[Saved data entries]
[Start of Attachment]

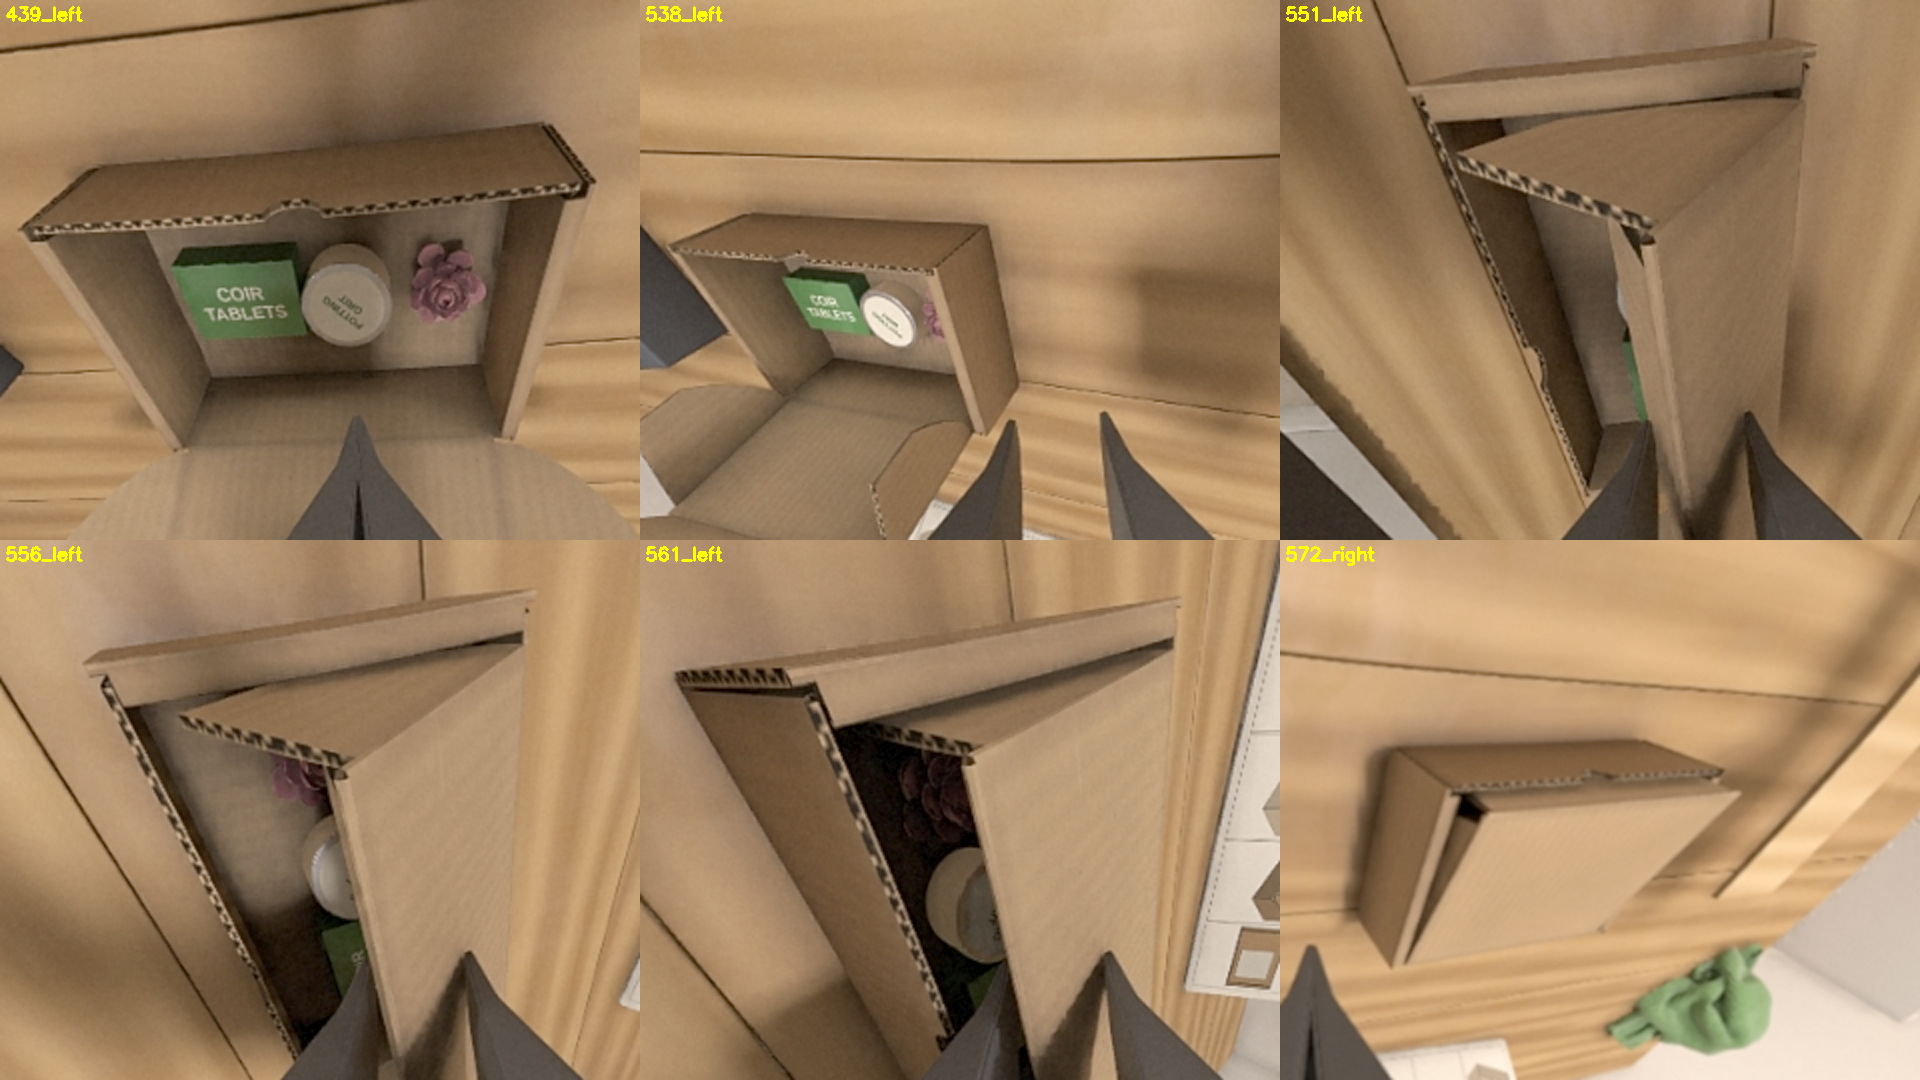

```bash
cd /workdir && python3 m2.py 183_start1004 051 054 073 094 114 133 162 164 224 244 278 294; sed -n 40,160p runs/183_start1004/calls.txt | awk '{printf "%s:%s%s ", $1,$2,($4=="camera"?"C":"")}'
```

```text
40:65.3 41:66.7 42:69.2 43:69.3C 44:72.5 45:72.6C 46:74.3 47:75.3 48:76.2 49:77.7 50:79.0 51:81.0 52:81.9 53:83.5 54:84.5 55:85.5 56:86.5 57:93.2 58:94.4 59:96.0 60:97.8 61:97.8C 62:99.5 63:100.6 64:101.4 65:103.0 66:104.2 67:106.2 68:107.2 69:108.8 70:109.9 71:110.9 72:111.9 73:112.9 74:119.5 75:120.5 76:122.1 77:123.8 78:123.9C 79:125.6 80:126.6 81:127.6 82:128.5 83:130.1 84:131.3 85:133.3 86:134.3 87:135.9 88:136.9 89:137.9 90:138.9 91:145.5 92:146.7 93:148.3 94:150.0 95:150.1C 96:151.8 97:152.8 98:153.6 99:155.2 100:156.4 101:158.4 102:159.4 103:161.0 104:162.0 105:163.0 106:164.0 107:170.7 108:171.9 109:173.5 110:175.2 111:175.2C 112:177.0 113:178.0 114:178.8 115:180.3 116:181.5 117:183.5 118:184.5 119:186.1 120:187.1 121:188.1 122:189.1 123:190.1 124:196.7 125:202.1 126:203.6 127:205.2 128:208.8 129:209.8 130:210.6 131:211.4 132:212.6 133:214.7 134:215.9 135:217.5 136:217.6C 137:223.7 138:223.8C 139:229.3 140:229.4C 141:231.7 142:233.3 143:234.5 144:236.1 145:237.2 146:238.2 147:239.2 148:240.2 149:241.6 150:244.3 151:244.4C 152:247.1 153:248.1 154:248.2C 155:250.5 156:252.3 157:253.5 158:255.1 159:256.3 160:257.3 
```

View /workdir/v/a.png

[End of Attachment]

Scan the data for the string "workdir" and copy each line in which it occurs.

cd /workdir && python3 m2.py 183_start1004 051 054 073 094 114 133 162 164 224 244 278 294; sed -n 40,160p runs/183_start1004/calls.txt | awk '{printf "%s:%s%s ", $1,$2,($4=="camera"?"C":"")}'
View /workdir/v/a.png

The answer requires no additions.